The petitioner worked for Micro Solutions Enterprises (MSE), a Los Angeles-area manufacturer of printer cartridges, in March 2006. At that time, ICE received an anonymous tip that MSE employed 200 to 300 undocumented immigrants. In response, nearly two years later in February 2008, ICE agents sought and received a search warrant for employment-related documents located at the MSE factory in Van Nuys, Calif., and criminal complaints and arrest warrants for eight MSE employees.

Documents later obtained by the American Civil Liberties Union revealed that ICE intended from the outset to turn the execution of these warrants into an operation to administratively arrest undocumented workers rather than search for employment records. An internal memorandum issued before the operation stated that ICE would be conducting a search warrant and expected to make 150 to 200 arrests. The memorandum also noted that ICE would have two buses and five vans ready to transport potential detainees from the factory and 200 detention beds available to support the operation.

Two days after the warrants were issued, approximately 100 armed and uniformed ICE agents streamed into the MSE factory. Blocking all visible exits, the agents ordered all workers to stop working and announced that no one was permitted to leave. The agents prohibited the workers from contacting anyone using their cellphones and allowed them to use the restroom only with an ICE escort. The petitioner, a native and citizen of Mexico who entered the United States without inspection in 1994, was among the detained workers.

The petitioner was detained with about 130 other workers, and an ICE agent took his wallet. The detainees were then handcuffed and questioned. While the petitioner was handcuffed, the agents asked for his name, nationality and date of birth and the length of time he had worked at the factory.
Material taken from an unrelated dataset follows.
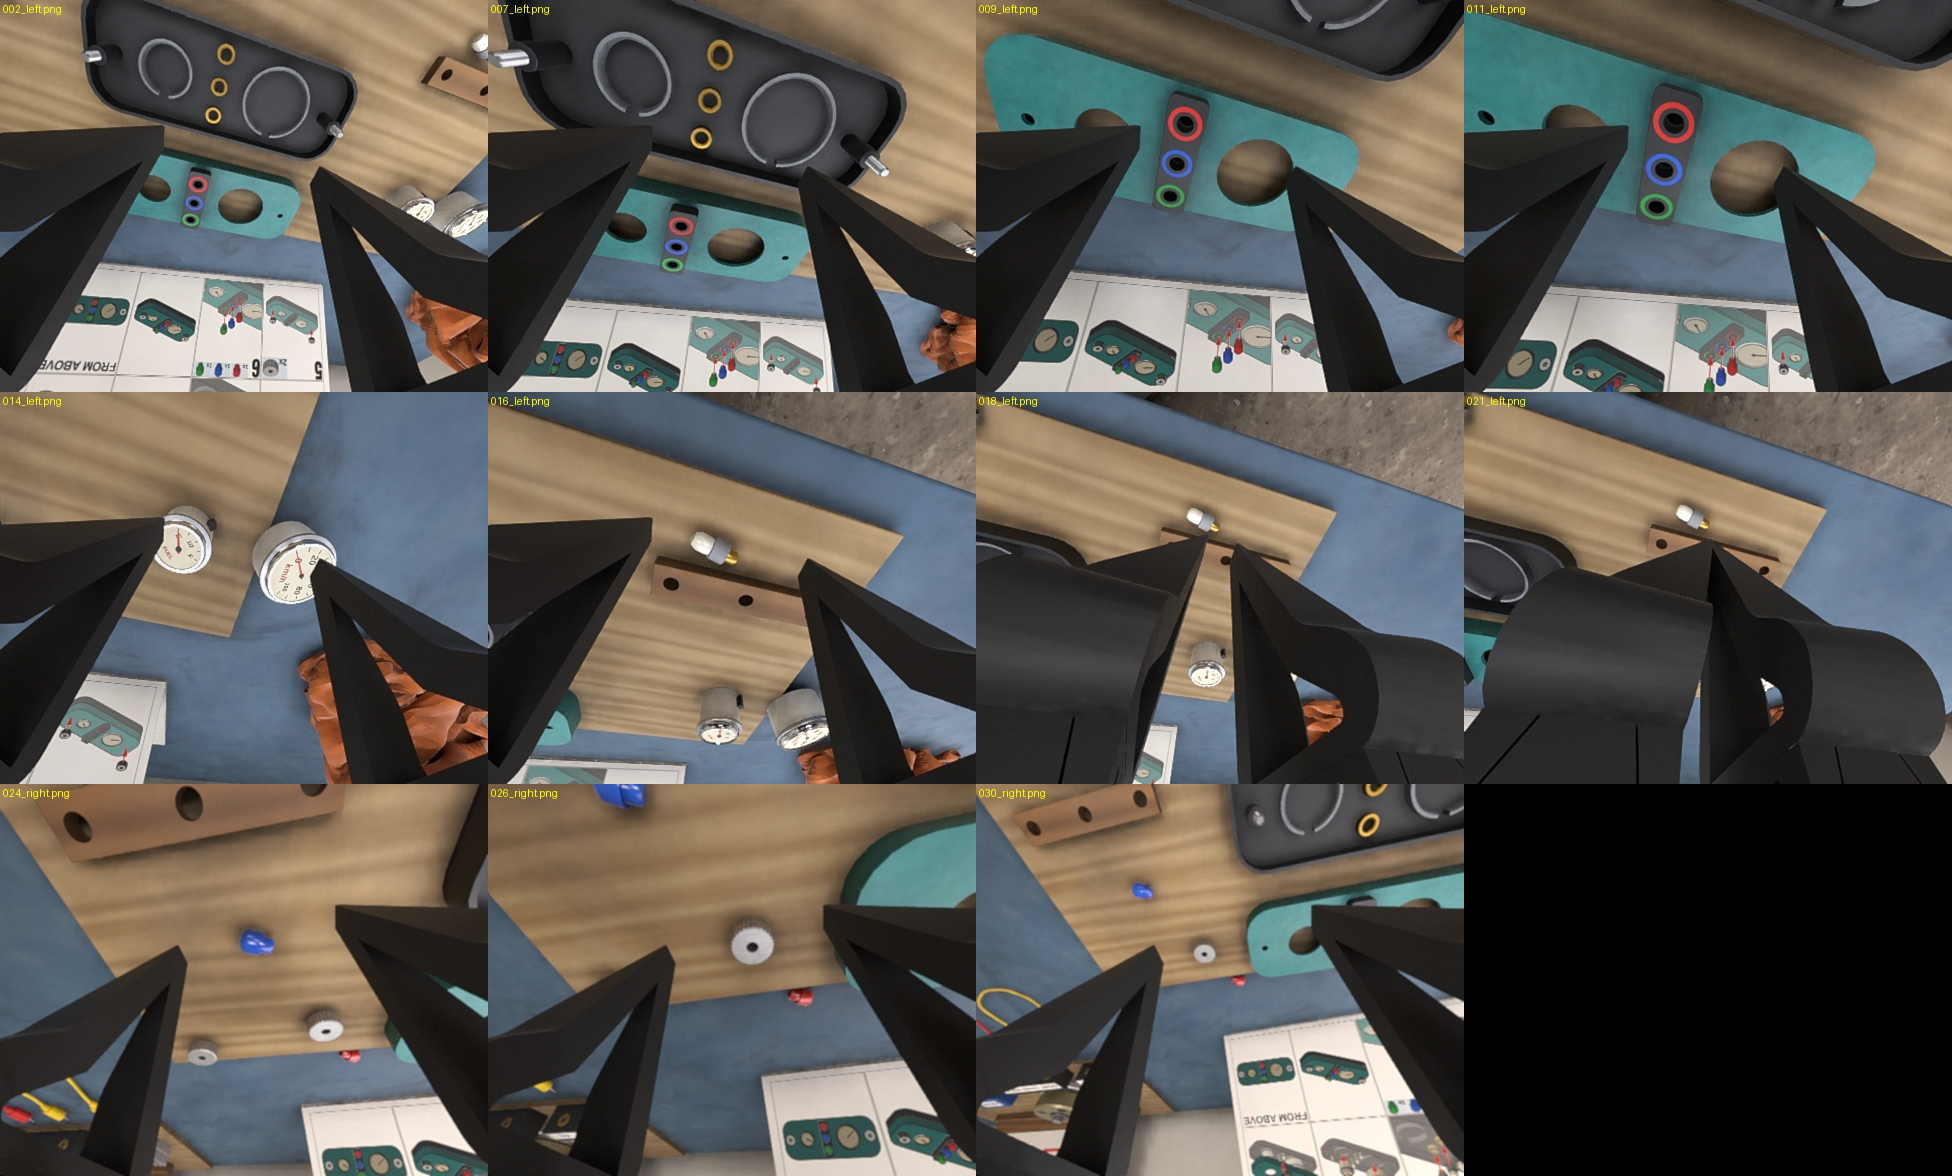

The agents then escorted the petitioner and the other detained male workers into another hallway, where they were questioned again. At some point during his detention, the petitioner provided statements to the agents indicating that he lacked lawful immigration status.

He was subsequently placed in removal proceeding and charged with entry without inspection. Based on statements he provided during his detention, ICE prepared a Form I-213, alleging that the employee had admitted that he was brought illegally into the United States as a child.

The government also produced the petitioner's birth certificate based on statements he provided in connection with the factory raid. The petitioner moved to terminate the proceedings or, alternatively, suppress evidence, but the Board of Immigration Appeals (BIA) concluded that his detention and interrogation violated neither the agency's regulation nor the Fourth Amendment.

The petitioner filed a petition with the 9th Circuit for review of the BIA decision. On appeal, the government argued that the ICE agents merely obtained identification information from the petitioner that justified its subsequent removal proceedings, and thus no individualized, reasonable suspicion was needed. The 9th Circuit disagreed and reasoned that the information obtained by ICE during the raid went beyond merely identifying the petitioner to ascertaining his immigration status and other specific personal details.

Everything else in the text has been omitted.